Gebrakan PTMSI Surakarta Cup 2026: Panggung Pemanasan Porprov Jateng Hingga Ajang 'Try Out' Atlet NPC
03 August 2026, 13:29:077 hours ago

news-image
SOLO, konisolo.com – Persaingan sengit berbalut semangat sportivitas tersaji di GOR Bolamas, Laweyan, Solo. Persatuan Tenis Meja Seluruh Indonesia (PTMSI) Kota Surakarta sukses menggelar turnamen perdana bertajuk PTMSI Surakarta Cup 2026 pada Sabtu hingga Minggu (1-2 Agustus 2026).

Gemuruh penonton dan pantulan bola pingpong mewarnai turnamen yang diikuti oleh hampir 150 atlet dari berbagai penjuru Jawa Tengah dan Daerah Istimewa Yogyakarta (DIY) ini. Menariknya, ajang ini tidak sekadar menjadi medan perburuan gelar juara, tetapi memiliki misi ganda yang krusial bagi pembinaan olahraga tenis meja di Solo Raya.

Ketua Umum Pengkot PTMSI Surakarta, Antonius Sulistyo Wibowo (Toni), memaparkan bahwa turnamen ini menjadi momentum emas bagi para atlet kebanggaan Kota Bengawan. Jika biasanya mereka harus bertandang ke kota lain, kini mereka diuji di hadapan publik sendiri.

"Selama ini atlet kami hampir setiap pekan mengikuti try out di berbagai daerah, seperti Yogyakarta dan Semarang. Kali ini mereka menjalani try in di rumah sendiri sehingga kami bisa melihat sejauh mana perkembangan kemampuan mereka," ujar Toni.
Bertanding di kandang sendiri memberikan keuntungan ganda.
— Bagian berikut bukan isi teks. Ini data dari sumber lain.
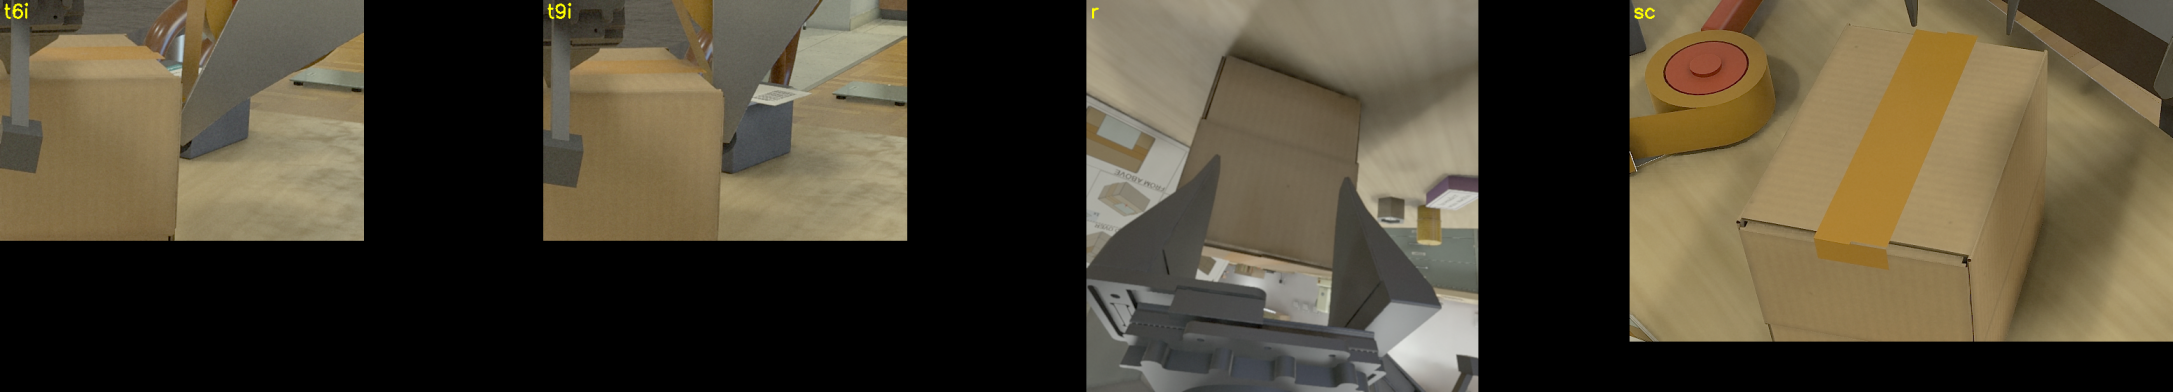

Selain sudah menguasai karakter lapangan pertandingan, tekanan dari publik sendiri diharapkan mampu menempa mental para atlet sebagai bekal utama menuju Pekan Olahraga Provinsi (Porprov) Jawa Tengah mendatang.

Salah satu daya tarik utama dari PTMSI Surakarta Cup 2026 adalah terciptanya ruang kompetisi yang inklusif. Turnamen ini tidak hanya diperuntukkan bagi atlet reguler, tetapi juga menjadi ajang try out bagi para pahlawan olahraga difabel dari National Paralympic Committee (NPC) Indonesia.
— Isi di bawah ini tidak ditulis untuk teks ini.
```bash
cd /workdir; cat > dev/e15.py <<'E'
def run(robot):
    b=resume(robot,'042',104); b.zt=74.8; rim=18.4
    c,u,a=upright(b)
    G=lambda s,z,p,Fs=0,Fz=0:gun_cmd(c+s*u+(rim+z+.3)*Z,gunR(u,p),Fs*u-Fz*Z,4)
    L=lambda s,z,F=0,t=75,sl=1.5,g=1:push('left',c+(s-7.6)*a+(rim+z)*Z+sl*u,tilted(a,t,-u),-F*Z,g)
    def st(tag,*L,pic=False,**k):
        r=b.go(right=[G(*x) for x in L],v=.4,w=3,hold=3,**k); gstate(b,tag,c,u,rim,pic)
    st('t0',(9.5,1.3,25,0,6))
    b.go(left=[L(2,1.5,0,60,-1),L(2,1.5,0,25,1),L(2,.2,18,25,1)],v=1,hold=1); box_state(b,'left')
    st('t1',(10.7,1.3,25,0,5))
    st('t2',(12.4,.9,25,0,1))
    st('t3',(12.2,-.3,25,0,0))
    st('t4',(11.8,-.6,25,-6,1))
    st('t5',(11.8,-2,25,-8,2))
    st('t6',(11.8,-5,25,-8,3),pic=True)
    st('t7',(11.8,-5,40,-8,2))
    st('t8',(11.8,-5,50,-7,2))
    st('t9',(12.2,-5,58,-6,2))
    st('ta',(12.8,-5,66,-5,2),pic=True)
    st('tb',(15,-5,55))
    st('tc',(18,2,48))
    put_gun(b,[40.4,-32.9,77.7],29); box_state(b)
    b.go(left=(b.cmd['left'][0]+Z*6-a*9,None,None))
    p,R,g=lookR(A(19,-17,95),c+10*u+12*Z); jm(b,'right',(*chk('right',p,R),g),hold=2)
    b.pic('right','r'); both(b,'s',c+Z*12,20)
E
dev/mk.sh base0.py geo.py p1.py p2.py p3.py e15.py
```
Di atas arena, atlet NPC bertanding satu meja dengan atlet non-difabel sesuai dengan klasifikasi dan divisi masing-masing. Panitia menyebutkan, atlet NPC yang turun gelanggang berasal dari berbagai level—mulai dari pemula hingga atlet level internasional (Divisi 2) yang tengah memanaskan mesin menuju ajang bergengsi seperti Asian Para Games.
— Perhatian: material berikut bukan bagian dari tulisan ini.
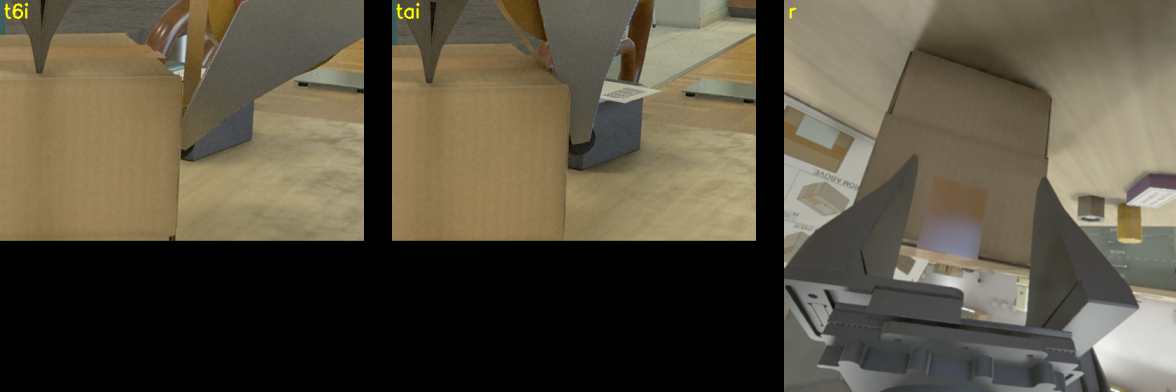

"Untuk atlet NPC, kejuaraan ini sekaligus menjadi try out menuju event internasional serta sarana evaluasi dan verifikasi klasifikasi kemampuan setiap atlet," jelas perwakilan panitia.

Fakta Menarik PTMSI Surakarta Cup 2026:

  • Fokus Nomor Tunggal: Turnamen ini secara eksklusif mempertandingkan nomor tunggal. Toni menilai, nomor ini adalah format paling ideal dan objektif untuk mengukur kemampuan teknis, strategi, dan mental individu tanpa dipengaruhi kualitas pasangan.

  • Total Hadiah Jutaan Rupiah: Para atlet memperebutkan total hadiah uang pembinaan lebih dari Rp4 juta.

  • Sistem Promosi Divisi yang Adil: Tidak ada zona nyaman. Atlet yang berprestasi di divisinya wajib naik kelas di turnamen berikutnya agar iklim kompetisi tetap sehat dan kompetitif.

  • Ajang Regenerasi (Popda): Turnamen ini juga disisipi misi pembinaan usia dini dengan hadirnya sejumlah atlet pelajar yang tengah bersiap menuju Pekan Olahraga Pelajar Daerah (Popda).
Melihat antusiasme peserta yang luar biasa, PTMSI Surakarta optimistis akan lahir bibit-bibit unggul baru dari ajang ini. Ke depannya, PTMSI berkomitmen untuk menjadikan turnamen ini sebagai agenda rutin.

"Kami berharap semua peserta bertanding dengan menjunjung tinggi sportivitas. Jangan takut naik divisi ketika prestasi meningkat. Kompetisi akan semakin menarik apabila semua pemain berani bersaing secara sehat," tutup Toni.